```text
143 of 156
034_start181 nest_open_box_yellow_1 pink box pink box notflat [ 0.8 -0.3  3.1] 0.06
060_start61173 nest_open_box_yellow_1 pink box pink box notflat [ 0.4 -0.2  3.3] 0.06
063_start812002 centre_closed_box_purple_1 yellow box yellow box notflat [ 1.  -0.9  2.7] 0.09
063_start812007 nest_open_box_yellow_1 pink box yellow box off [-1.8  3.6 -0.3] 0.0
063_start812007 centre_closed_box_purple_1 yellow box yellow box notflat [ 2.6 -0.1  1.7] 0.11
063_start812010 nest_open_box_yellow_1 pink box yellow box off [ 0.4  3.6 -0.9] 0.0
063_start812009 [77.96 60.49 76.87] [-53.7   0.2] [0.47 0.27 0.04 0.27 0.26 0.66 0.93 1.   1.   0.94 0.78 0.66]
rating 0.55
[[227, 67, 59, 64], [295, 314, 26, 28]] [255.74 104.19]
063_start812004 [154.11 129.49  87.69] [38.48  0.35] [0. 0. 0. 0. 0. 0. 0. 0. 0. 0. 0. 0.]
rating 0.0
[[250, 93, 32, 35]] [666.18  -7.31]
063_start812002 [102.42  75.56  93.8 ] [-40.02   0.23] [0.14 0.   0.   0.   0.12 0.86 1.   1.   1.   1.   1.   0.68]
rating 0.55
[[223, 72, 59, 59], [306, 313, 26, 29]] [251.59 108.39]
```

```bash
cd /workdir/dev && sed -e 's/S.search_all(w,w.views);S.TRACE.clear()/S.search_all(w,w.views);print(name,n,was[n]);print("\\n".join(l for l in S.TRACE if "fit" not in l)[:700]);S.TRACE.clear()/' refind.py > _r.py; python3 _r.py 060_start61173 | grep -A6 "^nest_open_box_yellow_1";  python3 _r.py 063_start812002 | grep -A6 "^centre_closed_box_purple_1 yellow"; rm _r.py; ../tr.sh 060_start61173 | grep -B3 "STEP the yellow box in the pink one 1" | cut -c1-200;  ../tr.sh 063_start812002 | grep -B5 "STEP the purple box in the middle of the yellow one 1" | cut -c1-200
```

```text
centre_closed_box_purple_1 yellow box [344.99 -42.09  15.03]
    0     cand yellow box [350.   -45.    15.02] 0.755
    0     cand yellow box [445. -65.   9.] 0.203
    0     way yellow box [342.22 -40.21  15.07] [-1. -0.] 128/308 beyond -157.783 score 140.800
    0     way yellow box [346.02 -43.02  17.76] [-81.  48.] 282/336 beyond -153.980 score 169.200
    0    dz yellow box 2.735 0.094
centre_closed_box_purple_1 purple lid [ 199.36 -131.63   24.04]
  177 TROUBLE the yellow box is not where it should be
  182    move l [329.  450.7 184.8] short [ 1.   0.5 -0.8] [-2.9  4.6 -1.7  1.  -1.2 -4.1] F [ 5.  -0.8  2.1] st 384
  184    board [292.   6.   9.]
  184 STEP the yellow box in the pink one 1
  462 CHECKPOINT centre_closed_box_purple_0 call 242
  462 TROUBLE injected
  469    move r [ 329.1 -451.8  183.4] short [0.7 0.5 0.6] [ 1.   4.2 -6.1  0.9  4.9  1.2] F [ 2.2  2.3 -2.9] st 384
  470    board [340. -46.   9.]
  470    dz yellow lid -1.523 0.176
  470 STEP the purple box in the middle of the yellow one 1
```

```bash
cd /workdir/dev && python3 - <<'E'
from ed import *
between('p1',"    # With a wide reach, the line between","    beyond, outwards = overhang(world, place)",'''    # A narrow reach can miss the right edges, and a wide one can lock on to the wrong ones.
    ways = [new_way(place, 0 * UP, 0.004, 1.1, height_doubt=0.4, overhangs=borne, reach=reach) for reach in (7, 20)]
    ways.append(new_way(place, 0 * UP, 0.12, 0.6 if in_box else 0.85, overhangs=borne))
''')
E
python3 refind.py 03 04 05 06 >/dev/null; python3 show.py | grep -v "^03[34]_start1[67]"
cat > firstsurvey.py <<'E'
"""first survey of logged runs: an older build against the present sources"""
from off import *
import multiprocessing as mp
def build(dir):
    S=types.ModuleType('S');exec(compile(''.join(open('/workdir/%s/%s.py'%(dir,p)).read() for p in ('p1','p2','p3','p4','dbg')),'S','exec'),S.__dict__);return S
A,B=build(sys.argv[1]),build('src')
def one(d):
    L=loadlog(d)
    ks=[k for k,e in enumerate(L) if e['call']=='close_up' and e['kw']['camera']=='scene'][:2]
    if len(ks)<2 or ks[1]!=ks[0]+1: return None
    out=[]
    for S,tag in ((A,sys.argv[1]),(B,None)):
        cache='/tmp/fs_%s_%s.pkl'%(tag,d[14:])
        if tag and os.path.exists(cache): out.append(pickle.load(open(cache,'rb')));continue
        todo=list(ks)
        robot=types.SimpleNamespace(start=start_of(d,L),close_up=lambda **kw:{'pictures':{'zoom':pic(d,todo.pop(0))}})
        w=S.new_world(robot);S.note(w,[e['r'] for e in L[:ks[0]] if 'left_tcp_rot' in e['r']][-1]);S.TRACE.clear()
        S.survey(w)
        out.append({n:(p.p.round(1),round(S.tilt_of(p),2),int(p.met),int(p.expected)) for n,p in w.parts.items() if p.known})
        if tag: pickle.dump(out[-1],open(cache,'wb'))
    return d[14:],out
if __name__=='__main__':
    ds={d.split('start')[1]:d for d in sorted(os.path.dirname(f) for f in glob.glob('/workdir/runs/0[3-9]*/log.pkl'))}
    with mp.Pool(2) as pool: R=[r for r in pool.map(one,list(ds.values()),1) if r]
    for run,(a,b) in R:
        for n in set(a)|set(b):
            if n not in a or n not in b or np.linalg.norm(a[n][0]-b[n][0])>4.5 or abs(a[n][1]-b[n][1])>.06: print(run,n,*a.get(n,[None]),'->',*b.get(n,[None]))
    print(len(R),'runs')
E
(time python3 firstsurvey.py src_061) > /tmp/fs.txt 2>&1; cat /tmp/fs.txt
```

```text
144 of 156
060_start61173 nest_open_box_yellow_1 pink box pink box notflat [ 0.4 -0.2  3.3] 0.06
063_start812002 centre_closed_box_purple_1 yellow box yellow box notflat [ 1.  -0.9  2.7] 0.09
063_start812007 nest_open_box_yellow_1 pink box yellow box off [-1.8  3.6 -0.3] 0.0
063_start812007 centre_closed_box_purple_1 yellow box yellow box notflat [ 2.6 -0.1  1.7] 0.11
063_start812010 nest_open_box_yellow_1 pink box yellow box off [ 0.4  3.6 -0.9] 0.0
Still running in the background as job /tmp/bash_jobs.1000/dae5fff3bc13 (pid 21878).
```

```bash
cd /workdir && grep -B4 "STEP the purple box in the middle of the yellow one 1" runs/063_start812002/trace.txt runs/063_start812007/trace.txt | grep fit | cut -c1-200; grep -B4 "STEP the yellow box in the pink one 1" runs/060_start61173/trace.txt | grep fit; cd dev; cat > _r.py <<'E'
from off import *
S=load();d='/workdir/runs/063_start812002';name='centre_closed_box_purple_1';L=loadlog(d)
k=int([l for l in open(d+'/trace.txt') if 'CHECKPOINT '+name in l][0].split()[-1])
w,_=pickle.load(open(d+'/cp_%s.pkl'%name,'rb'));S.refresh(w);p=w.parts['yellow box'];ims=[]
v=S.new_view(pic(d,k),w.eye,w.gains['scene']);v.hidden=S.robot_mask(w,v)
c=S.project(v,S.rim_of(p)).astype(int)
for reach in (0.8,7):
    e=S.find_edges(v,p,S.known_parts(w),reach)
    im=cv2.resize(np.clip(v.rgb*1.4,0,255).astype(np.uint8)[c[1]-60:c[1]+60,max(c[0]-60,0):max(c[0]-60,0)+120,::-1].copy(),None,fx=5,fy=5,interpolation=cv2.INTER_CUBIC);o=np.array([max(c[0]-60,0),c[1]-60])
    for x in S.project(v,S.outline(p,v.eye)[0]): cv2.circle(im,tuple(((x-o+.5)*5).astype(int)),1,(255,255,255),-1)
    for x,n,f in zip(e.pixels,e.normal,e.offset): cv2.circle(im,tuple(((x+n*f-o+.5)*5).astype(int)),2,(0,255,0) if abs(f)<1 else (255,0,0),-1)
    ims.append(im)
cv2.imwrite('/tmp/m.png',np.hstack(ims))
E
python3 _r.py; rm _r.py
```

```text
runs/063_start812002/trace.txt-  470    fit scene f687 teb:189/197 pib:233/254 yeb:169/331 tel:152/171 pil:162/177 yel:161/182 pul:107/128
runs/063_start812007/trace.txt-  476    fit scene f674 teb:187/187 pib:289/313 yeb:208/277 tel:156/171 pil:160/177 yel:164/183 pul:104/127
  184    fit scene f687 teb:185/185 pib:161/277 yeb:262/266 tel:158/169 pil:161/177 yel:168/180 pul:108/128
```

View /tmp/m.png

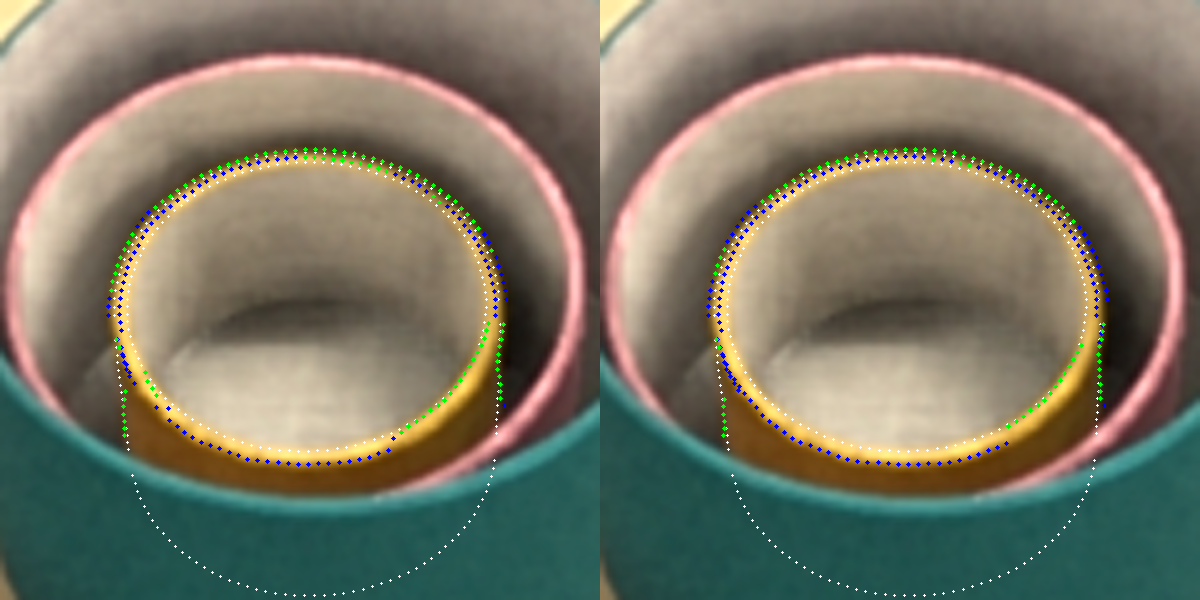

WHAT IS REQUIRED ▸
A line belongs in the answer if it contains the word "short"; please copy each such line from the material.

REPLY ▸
  182    move l [329.  450.7 184.8] short [ 1.   0.5 -0.8] [-2.9  4.6 -1.7  1.  -1.2 -4.1] F [ 5.  -0.8  2.1] st 384
  469    move r [ 329.1 -451.8  183.4] short [0.7 0.5 0.6] [ 1.   4.2 -6.1  0.9  4.9  1.2] F [ 2.2  2.3 -2.9] st 384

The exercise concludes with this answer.